Printer Friendly

Developing a time based electricity tariff.

Abstract: The research project "Low Energy Living" pursues the aim to create a techno-economic system to increase the energy efficiency in a network of lodgers, housing societies and providers (for example of electric power, thermal energy, natural gas or water). The necessary cross-linking and the use of different housing technologies like smart meters, heating and security installations for building automation with housekeeping and multimedia equipment is called intelligent living or, to be precise, smart home. These applications are connected and regulated by the established EIB/KNX field bus via electric cables, radio, double wire line or Ethernet. The technological basis for smart homes was developed to a great extent recently and is available at the market. Nevertheless, the potentials of these technologies aren't utilized to the full. Currently the housing technology and automation is deployed in commercial and public used large-scale buildings. In contrast to this the utilization of modern building technology in the living area is just at the beginning. For this reason, the target is to integrate intelligent building bus engineering and their automation on the basis of a demonstration object.

Key words: smart metering, smart home, electricity tariff

1. INTRODUCTION

One subfield of the research project deals with the development of a variable electricity tariff for the local customers. The following article explains the pricing mechanism in Germany's energy market. Particularly with regard to the progressive liberalization of that market it covers the possibilities for creating variable tariff models. Existing concepts were discussed and as a result a new concept for implementation within the research project "Low Energy Living" must be developed. The target is to smooth the load profile.
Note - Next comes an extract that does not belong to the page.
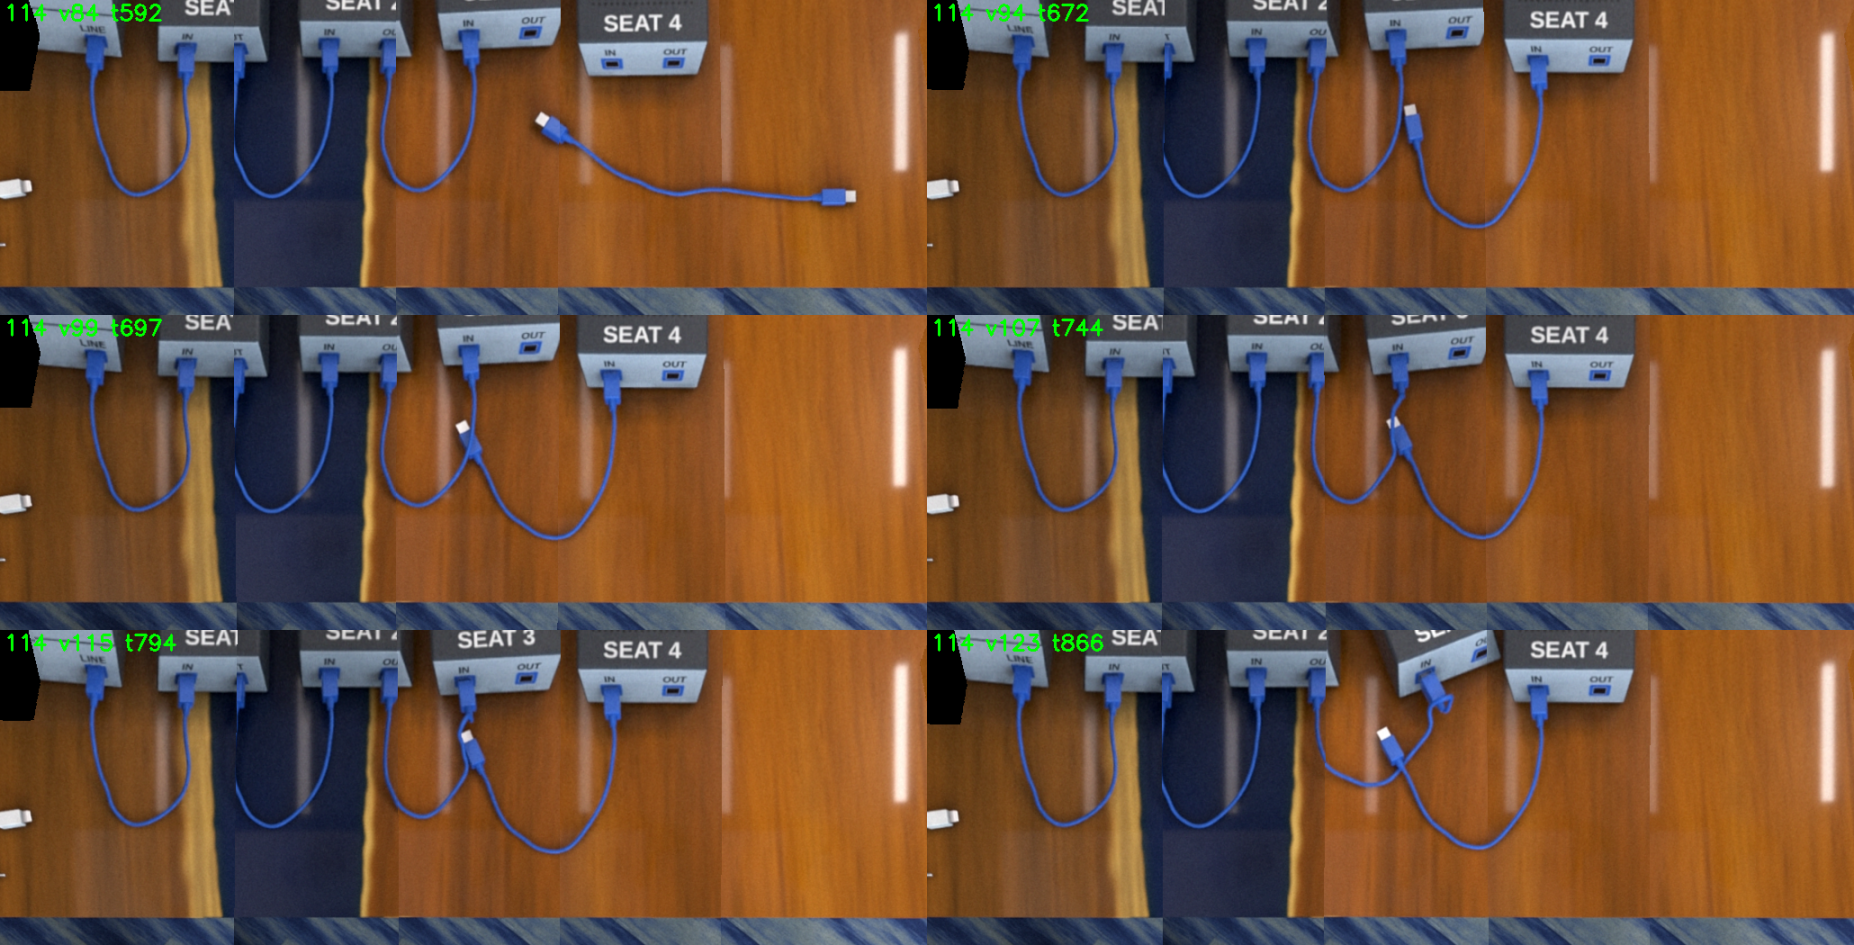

This gives the opportunity to reduce the annual electricity costs for each electricity consumers.

2. PRICE FORMATION

Until the liberalization in 1998 the German electricity prices were based on the average costs of production. Currently the calculated price for the end customers is derived from the purchase price on the European Electricity Exchange (EEX) plus taxes, duties, network access charges and distribution costs. The individual shares in the total electricity price were shown in Figure 1.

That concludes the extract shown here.